I recently had a discussion with a family member about how I am conducting my life now that I am in my mid-70s. He asked if I have made any changes in my daily routine. I told him I certainly have.
Health challenges over the past several years have made me very sensitive to the passage of time. I am driven to make sure that I use my time wisely in the service of God. Instead of learning one page of Talmud a day, I now study two. I am very careful about my interactions with other people, greeting everyone I meet with a pleasant countenance and doing my best not to get angry at anyone.
Moreover, I am very meticulous about meeting my film review writing goals on time. Inwardly, I feel the reviews are Mussar lessons, ethical instruction, not just film reviews. They are a legacy of Torah sensibilities, not an evaluation of mere entertainments.
I have a sense that any day could be my last and I want every day to count, for time cannot be retrieved.

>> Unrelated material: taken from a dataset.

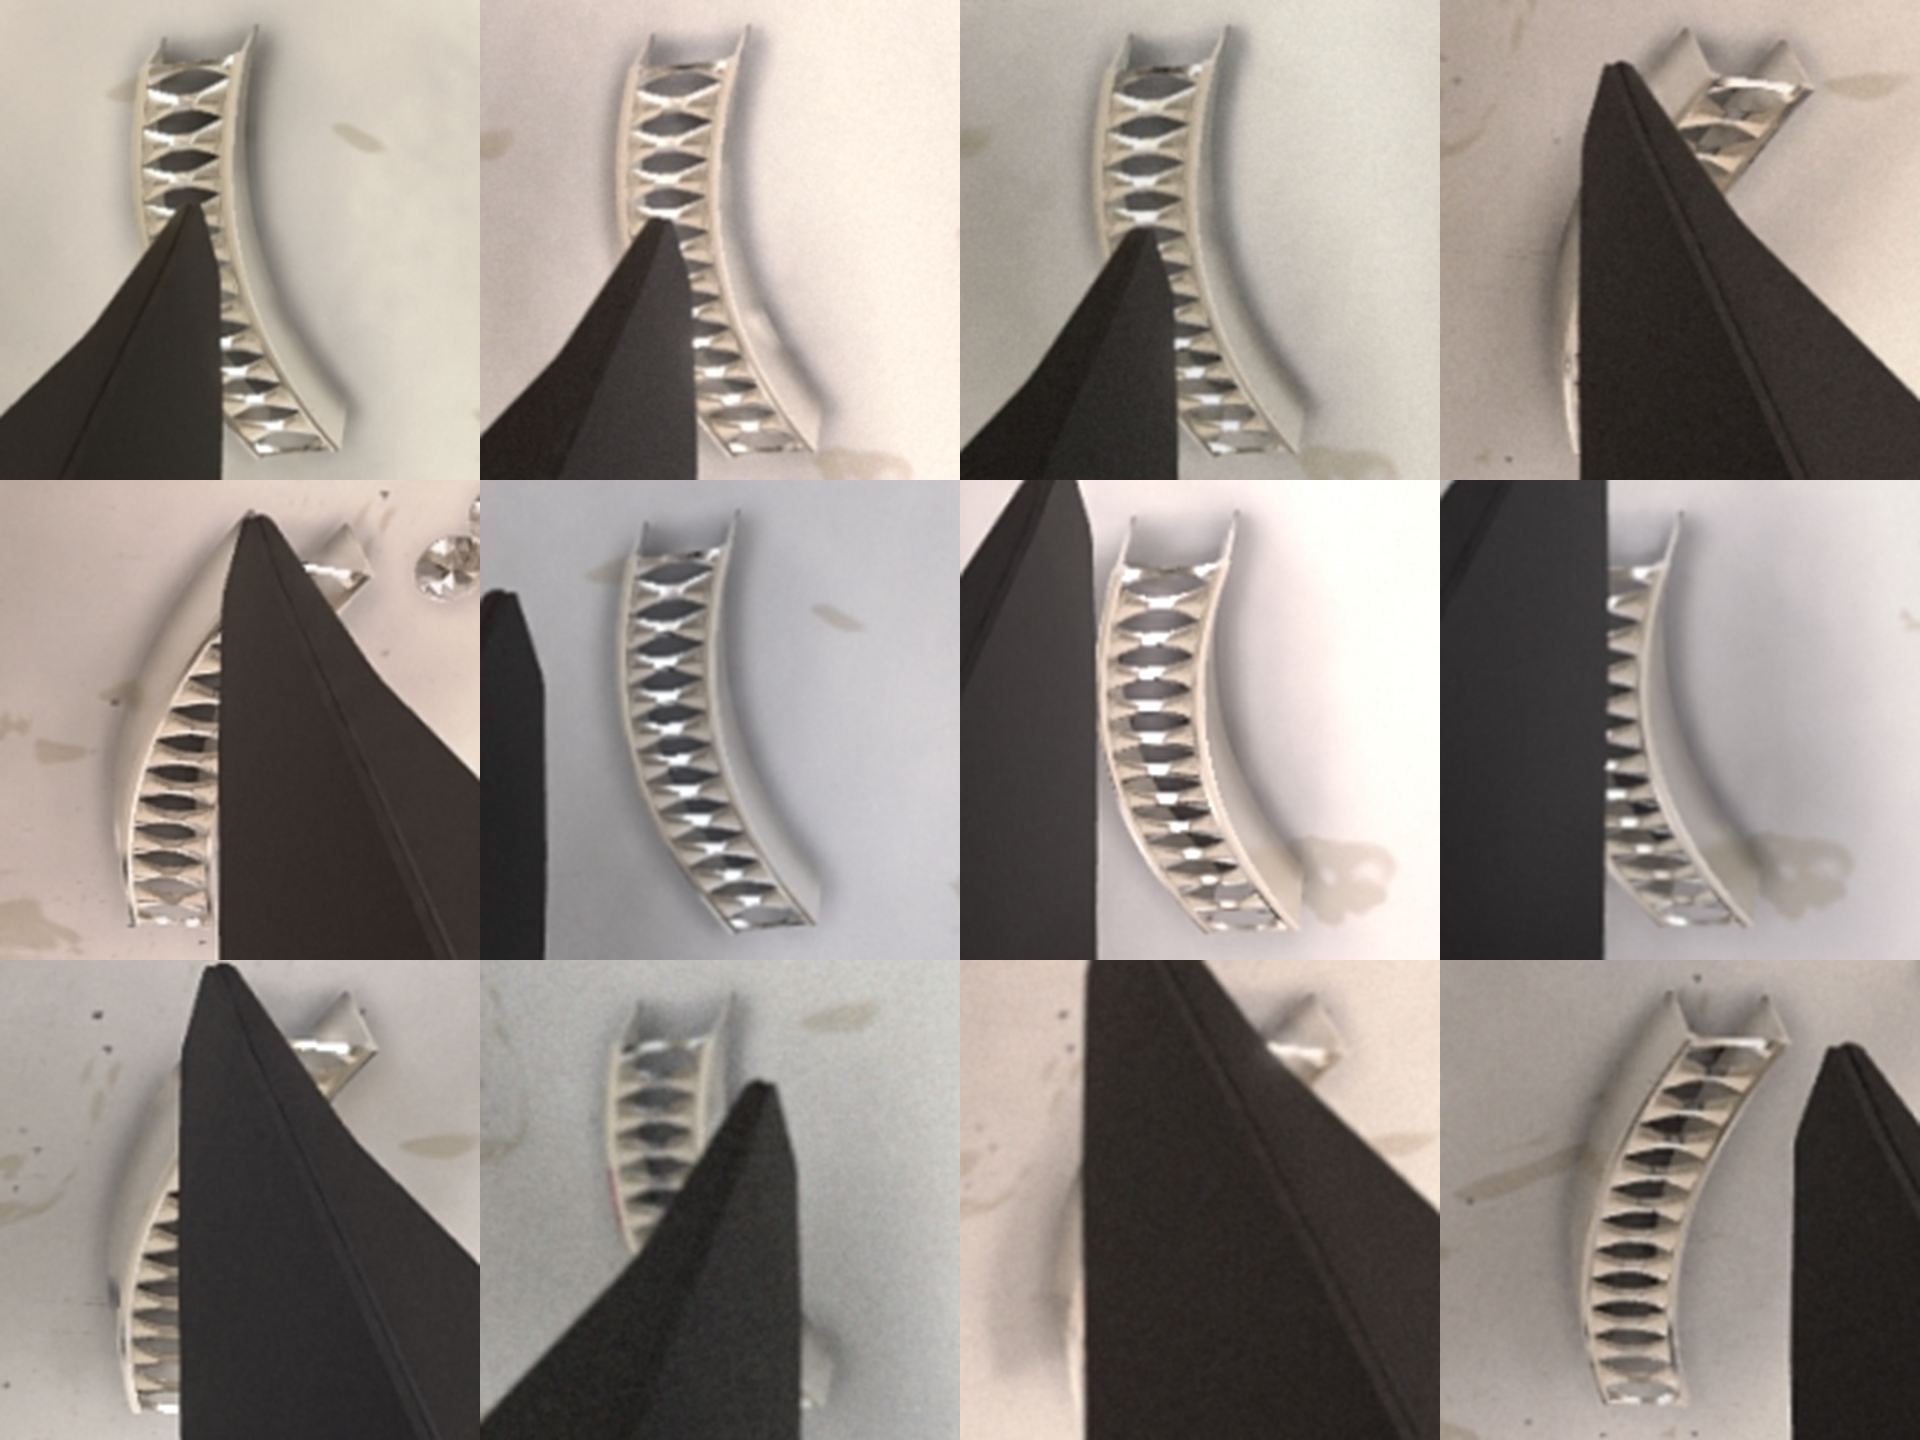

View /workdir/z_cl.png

This focus on making the most of every day is on display in The Resistance Banker, the true story of banker Walraven (Wally) van Hall, who uses every moment to work on behalf of Dutch citizens persecuted by the Nazi regime. In his eyes, his job is never completed. He feels he can always do more. What is his mission? To bankroll the Dutch resistance to the Nazi regime during World War II.
Wally did not start off as a banker. He first worked at a New York Wall Street stock brokerage, a job secured by his brother Gijs van Hall, who later became the mayor of Amsterdam. When Wally came back to the Netherlands, he worked as a banker and stockbroker. This experience proved invaluable after the Germans invaded the Netherlands.
In the beginning, Wally’s efforts were directed to helping merchant-sailors and their families manage when many husbands and breadwinners were stranded abroad. Wally secured guarantees from the Dutch government-in-exile in London that enabled him to get funds to the Dutch sailors.
When the Germans started to enact anti-Jewish measures, Wally’s abhorrence of the Germans intensified, and he began fundraising for a whole array of resistance groups. So pervasive were his efforts that he became known as the banker of the resistance.
Wally raised money for the resistance through circuitous means. He and his brother arranged for the forgery of valueless bank bonds and exchanged them for valuable bank bonds. These bonds were used for the collection of authentic paper money. They also borrowed money from wealthy Dutch people with the understanding that the lenders would get their money back at the end of the war.
Wally was obsessive in his work, knowing that every day people counted on him financially for survival. He also knew that on any day he might be caught and killed by the Germans, but he could not rest as long as the job was not finished. It is said that in today’s currency, the money he collected would be over a half billion Euros.
Wally van Hall intuitively understood two statements of the Sages in The Ethics of the Fathers, a classic of Jewish wisdom literature. The first is that when it comes to good deeds, one should always begin the task even if the outcome is in doubt. Outcomes are in God’s hands, not ours.
Secondly, one should also consider the possibility that every day might be one’s last day, and, therefore, one should make every day a masterpiece of righteous living. Knowing that time is short should be a motivator for performing good deeds now.